While their effect on the development of the ruminant mammary gland is still unclear, the possibility exists that compounds that interfere with oestrogen action have the potential to alter mammary development and hence, impede the capacity to produce milk in later life. Therefore, it was hypothesised that the expression of oestrogen receptor in the fetal ruminant mammary gland makes it a target for hormonal disruption through exposure to exogenous oestrogens. Furthermore, it was proposed that the pattern of mammary morphogenesis in the male was, in part, dependent on the secretion of androgens from the male testes. The experiments herein have compared:

1 . Morphological measurements and immunoreactivity to androgen receptor antibody in normal males and females, and in males and females whose dams were treated with testosterone cypionate or Androcur from days 36 to 56 of gestation, to provide indirect evidence of a role for testosterone in suppression of mammary growth in the male.

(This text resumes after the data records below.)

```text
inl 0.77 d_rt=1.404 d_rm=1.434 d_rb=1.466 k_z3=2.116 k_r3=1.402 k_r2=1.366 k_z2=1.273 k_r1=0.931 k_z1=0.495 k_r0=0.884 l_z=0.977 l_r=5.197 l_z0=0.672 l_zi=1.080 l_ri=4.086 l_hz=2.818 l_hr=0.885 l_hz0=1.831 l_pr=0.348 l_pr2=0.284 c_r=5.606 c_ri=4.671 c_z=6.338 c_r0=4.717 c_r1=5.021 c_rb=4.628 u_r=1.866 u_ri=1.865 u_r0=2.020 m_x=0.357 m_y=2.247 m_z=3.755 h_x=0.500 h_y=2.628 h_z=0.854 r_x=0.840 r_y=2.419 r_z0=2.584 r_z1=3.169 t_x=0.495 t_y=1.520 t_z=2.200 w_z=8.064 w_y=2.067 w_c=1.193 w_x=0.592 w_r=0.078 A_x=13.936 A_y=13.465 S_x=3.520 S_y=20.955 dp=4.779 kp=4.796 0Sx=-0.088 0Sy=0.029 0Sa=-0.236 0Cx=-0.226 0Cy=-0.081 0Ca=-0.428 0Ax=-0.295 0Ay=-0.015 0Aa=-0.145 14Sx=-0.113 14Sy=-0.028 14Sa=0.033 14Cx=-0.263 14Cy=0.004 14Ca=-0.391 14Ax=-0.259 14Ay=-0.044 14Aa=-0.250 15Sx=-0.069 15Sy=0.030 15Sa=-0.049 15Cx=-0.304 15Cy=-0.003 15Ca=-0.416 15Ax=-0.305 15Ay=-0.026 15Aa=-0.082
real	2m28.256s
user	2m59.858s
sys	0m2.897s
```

2. Morphological measurements in normal females and in females whose dams were treated with tamoxifen (an anti-oestrogen) from days 36 to 56 of gestation to provide evidence that the mammary gland is/is not sensitive to the effects of exogenous steroids during prenatal development.

The effects of androgen, anti-androgen and anti-oestrogen treatment upo"n mammary development at parturition and subsequent milk yield in the ewes were also investigated.